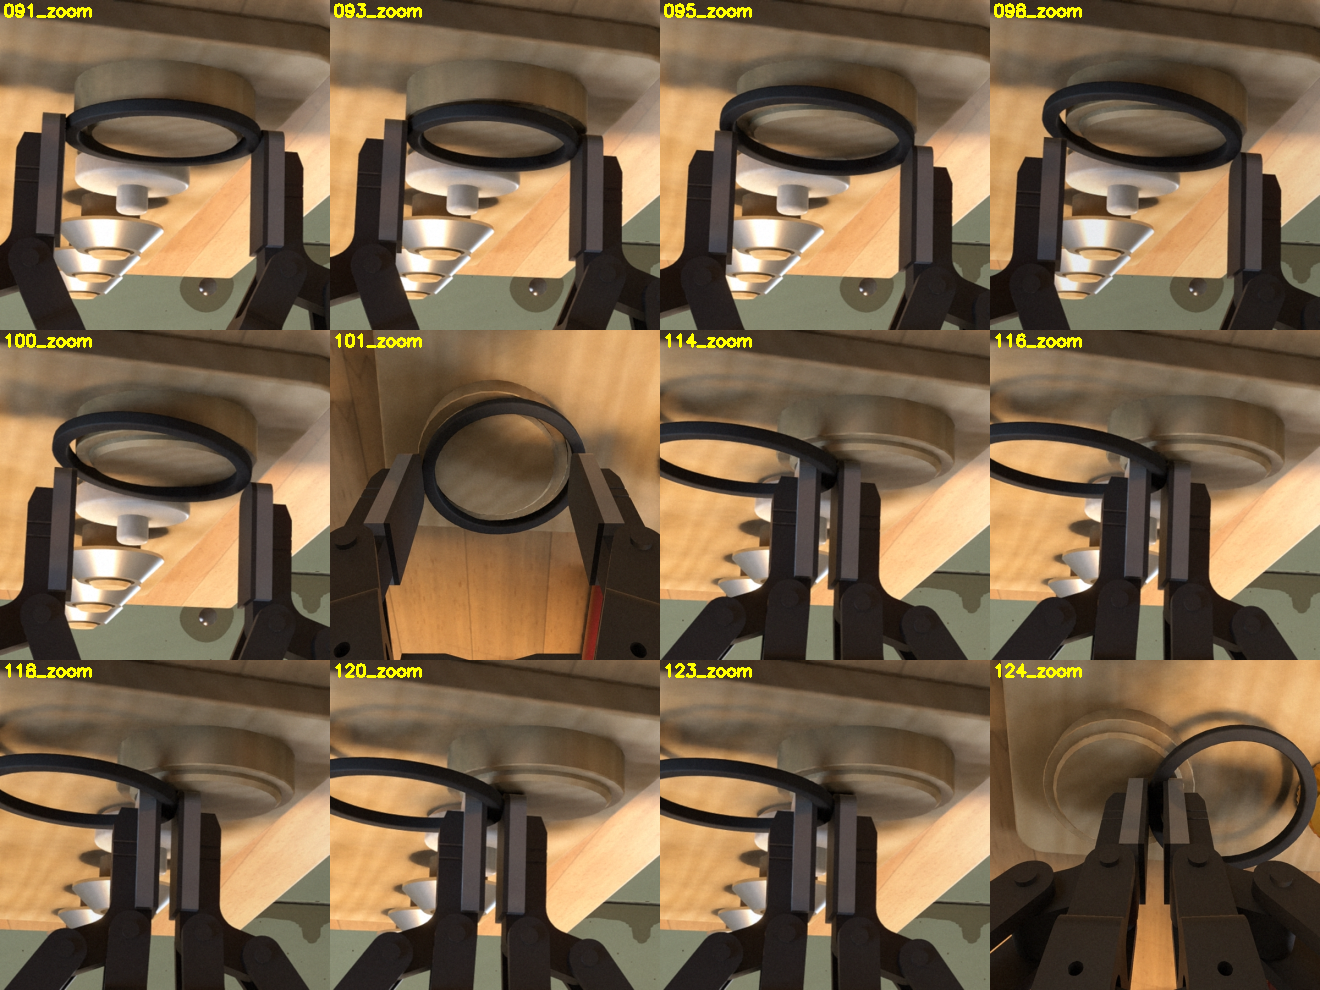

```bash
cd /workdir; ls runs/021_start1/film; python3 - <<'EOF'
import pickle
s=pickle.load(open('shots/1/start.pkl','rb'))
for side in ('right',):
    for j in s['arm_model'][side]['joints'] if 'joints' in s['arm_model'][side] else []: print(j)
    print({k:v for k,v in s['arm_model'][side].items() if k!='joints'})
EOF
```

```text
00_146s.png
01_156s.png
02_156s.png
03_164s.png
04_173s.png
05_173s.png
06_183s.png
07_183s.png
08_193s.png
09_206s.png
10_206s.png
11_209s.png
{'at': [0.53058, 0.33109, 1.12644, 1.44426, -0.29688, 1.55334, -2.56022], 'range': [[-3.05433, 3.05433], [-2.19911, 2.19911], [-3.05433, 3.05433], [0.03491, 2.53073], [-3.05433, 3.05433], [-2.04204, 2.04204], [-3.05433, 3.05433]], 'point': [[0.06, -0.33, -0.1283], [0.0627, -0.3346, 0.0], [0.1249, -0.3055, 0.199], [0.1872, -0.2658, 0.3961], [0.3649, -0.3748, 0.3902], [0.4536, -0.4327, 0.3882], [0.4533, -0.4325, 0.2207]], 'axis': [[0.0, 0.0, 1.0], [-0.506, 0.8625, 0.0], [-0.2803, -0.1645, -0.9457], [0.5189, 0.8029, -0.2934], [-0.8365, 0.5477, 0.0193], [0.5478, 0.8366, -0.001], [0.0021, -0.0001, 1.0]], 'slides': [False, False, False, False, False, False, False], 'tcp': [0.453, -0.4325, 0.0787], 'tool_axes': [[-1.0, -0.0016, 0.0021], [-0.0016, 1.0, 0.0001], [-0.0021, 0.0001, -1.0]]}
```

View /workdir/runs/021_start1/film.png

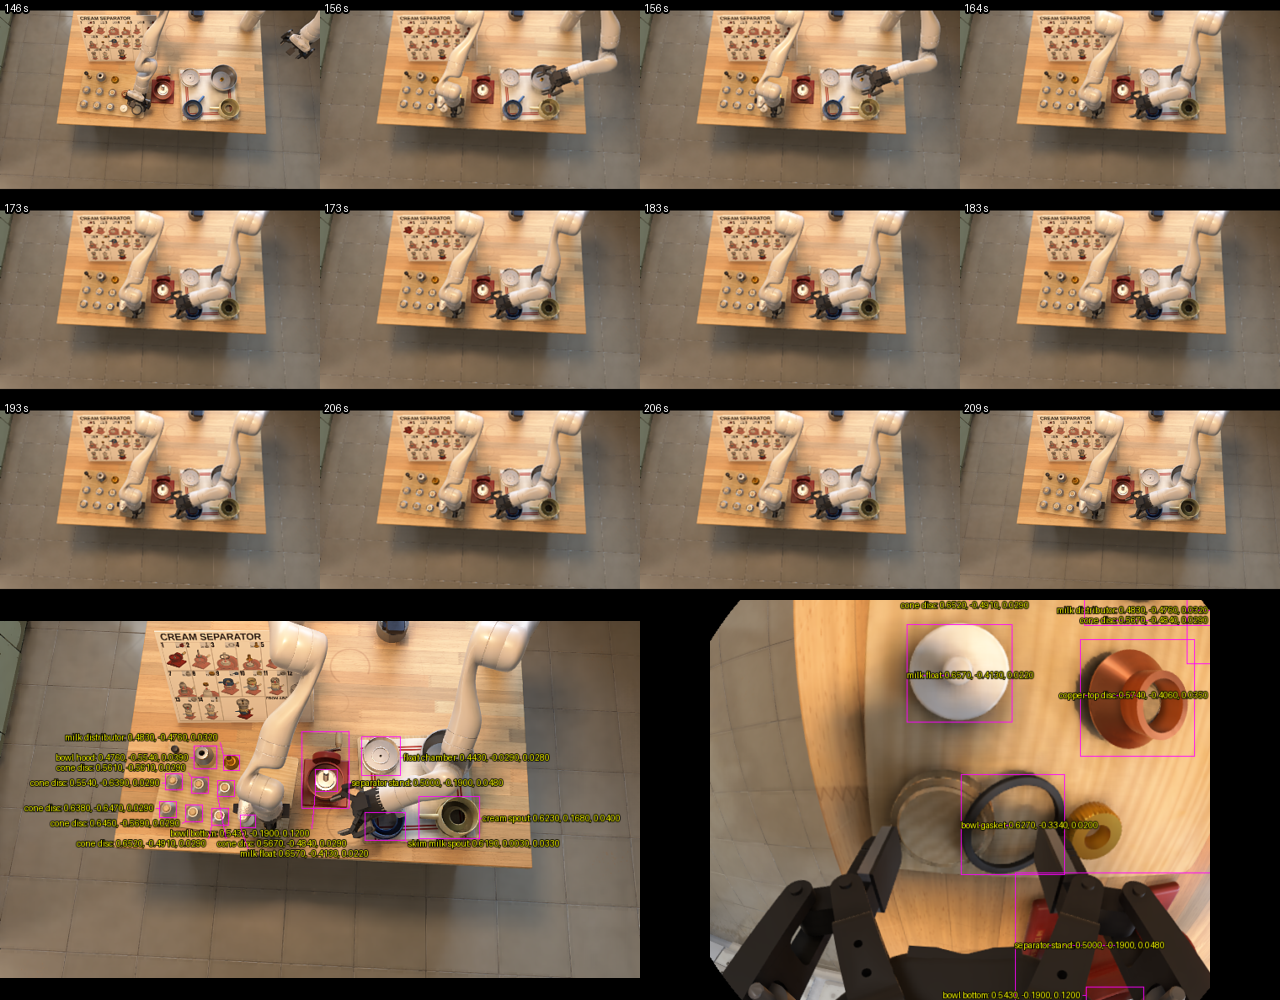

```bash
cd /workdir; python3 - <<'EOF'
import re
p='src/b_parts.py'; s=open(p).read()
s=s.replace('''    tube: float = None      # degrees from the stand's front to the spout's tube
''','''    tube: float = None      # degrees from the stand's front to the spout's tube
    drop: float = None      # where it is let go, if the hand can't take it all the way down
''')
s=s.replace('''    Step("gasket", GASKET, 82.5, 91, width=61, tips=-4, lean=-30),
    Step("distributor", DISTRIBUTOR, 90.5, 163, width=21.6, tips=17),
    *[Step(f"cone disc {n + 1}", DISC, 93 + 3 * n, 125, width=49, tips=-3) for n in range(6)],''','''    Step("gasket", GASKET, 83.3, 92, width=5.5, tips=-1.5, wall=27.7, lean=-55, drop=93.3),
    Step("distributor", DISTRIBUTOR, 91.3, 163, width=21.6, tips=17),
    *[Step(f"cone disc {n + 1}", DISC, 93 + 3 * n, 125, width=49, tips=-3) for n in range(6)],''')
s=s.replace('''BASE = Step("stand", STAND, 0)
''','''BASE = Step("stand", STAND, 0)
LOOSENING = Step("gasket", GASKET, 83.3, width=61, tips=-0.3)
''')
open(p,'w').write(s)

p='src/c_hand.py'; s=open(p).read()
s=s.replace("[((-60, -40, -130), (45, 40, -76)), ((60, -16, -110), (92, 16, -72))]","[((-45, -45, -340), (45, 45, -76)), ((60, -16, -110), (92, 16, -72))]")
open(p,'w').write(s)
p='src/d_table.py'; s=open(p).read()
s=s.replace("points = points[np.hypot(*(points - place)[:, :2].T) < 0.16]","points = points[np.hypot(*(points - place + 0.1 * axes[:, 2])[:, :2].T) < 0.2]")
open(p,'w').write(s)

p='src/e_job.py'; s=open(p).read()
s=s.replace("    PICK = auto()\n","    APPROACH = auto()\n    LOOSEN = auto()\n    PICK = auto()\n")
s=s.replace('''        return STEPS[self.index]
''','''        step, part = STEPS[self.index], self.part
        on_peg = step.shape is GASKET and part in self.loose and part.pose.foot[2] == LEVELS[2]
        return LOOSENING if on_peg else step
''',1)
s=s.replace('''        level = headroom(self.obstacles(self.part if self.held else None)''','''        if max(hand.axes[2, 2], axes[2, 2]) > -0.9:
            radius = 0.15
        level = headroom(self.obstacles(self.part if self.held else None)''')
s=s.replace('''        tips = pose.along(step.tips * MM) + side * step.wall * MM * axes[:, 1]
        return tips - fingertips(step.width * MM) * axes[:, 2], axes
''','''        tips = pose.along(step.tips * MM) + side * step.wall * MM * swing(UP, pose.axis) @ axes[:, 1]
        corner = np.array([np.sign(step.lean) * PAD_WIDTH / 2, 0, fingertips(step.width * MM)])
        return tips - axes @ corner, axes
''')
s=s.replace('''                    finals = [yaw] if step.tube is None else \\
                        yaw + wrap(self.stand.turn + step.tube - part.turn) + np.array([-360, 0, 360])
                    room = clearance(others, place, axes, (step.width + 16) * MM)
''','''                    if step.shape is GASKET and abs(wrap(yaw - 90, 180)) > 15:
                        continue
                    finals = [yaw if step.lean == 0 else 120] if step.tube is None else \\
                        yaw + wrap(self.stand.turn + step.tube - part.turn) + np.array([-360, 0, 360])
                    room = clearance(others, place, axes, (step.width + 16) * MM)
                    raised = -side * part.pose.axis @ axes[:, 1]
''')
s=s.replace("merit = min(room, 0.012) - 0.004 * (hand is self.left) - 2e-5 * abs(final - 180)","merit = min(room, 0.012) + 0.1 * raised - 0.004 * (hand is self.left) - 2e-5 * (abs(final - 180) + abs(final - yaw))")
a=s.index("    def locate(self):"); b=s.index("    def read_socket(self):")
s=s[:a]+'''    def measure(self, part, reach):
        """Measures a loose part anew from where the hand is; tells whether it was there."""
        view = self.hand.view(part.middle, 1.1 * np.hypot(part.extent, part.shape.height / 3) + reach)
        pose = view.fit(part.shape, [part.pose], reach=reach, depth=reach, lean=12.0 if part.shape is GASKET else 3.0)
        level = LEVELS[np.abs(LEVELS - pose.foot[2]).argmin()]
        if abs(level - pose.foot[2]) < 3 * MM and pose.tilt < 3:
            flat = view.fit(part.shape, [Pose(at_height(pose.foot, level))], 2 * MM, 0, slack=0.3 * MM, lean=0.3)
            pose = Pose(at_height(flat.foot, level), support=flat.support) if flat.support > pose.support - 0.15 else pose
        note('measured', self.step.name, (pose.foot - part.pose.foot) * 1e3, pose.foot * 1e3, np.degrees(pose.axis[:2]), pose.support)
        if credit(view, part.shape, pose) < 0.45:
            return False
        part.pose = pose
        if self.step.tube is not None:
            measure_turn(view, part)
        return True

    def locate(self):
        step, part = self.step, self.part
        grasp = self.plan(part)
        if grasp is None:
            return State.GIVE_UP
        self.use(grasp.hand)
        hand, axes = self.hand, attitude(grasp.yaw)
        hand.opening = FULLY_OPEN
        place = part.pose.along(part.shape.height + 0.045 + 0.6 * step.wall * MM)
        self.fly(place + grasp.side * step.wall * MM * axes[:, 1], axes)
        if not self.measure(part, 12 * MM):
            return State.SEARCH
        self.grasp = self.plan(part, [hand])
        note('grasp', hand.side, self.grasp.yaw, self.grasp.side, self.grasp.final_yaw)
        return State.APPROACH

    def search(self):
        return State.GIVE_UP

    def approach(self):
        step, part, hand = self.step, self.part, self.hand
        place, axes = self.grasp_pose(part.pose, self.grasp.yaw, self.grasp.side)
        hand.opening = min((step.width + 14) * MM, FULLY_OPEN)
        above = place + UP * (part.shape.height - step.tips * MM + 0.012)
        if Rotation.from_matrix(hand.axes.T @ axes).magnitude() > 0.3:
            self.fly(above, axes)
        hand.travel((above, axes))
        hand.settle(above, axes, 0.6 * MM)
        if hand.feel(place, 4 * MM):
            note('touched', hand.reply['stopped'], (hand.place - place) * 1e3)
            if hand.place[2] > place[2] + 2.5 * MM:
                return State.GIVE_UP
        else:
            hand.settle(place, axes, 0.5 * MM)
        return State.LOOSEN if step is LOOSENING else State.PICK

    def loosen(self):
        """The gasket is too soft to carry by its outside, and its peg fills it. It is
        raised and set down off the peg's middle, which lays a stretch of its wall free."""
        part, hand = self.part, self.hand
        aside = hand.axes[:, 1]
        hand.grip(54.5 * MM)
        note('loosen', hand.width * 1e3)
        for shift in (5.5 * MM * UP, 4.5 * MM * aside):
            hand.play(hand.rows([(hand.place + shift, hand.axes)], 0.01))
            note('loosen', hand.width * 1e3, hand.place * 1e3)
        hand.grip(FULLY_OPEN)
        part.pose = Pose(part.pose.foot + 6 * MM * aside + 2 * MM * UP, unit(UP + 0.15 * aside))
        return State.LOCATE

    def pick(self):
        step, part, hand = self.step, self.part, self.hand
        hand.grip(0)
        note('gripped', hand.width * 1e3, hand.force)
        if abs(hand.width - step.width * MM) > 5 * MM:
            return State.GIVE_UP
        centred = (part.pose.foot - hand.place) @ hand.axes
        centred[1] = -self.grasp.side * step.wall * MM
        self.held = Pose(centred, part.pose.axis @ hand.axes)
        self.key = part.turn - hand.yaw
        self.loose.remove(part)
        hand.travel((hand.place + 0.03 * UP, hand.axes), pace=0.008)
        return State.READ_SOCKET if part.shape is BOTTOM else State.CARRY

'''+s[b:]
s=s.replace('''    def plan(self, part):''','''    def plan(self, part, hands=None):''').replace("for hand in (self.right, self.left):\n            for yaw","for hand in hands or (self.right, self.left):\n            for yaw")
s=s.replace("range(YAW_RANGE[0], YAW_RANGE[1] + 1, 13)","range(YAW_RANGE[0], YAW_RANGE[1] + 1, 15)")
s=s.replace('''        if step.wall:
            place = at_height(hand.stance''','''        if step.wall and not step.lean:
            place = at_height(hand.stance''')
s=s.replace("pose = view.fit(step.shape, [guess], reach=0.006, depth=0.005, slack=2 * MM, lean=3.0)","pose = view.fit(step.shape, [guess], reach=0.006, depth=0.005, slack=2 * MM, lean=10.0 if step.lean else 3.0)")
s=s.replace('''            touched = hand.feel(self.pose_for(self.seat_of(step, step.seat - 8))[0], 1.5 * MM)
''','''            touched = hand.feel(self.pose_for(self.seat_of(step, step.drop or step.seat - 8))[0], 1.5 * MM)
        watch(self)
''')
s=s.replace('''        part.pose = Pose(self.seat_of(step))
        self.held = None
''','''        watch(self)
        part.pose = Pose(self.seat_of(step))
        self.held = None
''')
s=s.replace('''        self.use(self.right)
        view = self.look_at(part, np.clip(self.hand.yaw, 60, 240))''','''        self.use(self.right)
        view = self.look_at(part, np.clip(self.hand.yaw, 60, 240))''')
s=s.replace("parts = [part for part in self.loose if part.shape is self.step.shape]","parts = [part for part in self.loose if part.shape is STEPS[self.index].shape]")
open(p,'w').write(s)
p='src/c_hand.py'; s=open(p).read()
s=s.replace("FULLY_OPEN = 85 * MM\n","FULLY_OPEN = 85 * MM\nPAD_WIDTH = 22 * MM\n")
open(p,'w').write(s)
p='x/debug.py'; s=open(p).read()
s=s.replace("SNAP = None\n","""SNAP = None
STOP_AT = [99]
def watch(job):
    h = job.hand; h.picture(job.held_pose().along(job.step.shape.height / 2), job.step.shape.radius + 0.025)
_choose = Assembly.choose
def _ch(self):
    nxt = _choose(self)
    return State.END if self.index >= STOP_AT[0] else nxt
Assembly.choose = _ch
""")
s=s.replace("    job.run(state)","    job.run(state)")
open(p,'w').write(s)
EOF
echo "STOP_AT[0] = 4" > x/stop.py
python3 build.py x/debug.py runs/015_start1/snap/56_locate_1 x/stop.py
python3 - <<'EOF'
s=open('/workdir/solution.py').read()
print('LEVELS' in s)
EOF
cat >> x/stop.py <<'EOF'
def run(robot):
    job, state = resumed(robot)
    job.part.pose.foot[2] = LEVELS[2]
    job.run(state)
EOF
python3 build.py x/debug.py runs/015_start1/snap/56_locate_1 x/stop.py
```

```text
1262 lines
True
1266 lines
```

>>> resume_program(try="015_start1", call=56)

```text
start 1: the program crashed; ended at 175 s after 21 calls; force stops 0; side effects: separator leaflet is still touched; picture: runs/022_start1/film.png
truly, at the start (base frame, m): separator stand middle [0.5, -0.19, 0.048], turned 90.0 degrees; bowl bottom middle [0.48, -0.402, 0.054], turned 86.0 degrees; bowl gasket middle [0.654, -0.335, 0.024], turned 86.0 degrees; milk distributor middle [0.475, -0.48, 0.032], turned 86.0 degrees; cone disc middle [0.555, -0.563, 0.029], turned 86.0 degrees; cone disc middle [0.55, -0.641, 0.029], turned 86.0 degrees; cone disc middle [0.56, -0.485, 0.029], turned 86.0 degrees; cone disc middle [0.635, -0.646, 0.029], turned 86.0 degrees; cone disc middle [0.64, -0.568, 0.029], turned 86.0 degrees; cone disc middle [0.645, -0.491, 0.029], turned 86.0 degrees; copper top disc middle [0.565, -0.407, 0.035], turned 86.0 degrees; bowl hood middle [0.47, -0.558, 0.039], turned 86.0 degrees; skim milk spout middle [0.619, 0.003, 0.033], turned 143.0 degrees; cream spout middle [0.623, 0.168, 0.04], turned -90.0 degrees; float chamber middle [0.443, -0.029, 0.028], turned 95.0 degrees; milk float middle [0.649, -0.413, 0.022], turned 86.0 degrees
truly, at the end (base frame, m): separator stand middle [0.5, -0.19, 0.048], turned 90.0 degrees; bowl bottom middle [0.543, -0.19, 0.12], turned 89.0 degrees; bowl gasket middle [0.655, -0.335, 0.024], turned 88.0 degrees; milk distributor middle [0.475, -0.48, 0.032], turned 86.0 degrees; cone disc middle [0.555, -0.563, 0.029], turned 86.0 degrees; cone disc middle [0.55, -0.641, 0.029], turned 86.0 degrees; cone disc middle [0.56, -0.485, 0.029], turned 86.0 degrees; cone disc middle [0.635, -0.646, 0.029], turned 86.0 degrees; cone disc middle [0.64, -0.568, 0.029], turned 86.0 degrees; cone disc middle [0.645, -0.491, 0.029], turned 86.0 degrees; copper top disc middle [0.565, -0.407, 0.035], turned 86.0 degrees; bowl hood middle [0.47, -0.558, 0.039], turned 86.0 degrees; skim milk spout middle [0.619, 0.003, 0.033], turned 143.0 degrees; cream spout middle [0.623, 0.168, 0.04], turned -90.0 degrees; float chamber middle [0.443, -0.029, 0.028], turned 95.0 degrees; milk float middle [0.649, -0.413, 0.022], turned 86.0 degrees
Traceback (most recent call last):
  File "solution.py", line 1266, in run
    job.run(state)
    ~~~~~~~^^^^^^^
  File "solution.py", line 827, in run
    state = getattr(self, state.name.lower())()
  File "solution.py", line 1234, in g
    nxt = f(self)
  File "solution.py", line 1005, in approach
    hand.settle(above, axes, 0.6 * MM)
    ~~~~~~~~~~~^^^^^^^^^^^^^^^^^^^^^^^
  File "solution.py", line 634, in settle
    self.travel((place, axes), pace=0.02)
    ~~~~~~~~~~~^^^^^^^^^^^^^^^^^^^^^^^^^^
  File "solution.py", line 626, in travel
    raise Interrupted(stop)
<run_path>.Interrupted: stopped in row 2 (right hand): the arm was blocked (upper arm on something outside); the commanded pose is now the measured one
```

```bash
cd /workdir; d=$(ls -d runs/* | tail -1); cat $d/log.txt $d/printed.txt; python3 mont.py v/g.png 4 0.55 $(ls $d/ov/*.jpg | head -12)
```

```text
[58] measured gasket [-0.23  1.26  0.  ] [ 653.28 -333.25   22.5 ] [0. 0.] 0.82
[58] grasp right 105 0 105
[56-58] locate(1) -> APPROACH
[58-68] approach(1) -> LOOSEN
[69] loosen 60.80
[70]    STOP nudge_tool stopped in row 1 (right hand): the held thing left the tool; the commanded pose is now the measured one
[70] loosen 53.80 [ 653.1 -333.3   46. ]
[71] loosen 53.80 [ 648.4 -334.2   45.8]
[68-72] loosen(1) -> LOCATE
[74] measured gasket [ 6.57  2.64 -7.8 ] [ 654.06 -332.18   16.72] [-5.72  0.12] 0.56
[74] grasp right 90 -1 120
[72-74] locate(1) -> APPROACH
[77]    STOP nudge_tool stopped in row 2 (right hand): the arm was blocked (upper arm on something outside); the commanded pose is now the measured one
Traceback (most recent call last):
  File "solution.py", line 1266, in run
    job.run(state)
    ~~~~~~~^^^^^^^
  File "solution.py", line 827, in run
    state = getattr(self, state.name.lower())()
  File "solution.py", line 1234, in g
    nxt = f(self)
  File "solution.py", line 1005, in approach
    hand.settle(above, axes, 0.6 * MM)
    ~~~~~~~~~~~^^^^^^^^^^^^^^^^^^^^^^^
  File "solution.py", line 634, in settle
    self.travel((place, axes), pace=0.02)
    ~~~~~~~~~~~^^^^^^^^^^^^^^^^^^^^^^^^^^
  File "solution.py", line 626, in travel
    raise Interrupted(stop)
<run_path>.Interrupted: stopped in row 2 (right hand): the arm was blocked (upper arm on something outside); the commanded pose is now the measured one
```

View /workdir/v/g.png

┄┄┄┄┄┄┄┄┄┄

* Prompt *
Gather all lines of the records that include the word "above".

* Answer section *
        above = place + UP * (part.shape.height - step.tips * MM + 0.012)
            self.fly(above, axes)
        hand.travel((above, axes))
        hand.settle(above, axes, 0.6 * MM)
    hand.settle(above, axes, 0.6 * MM)
    hand.settle(above, axes, 0.6 * MM)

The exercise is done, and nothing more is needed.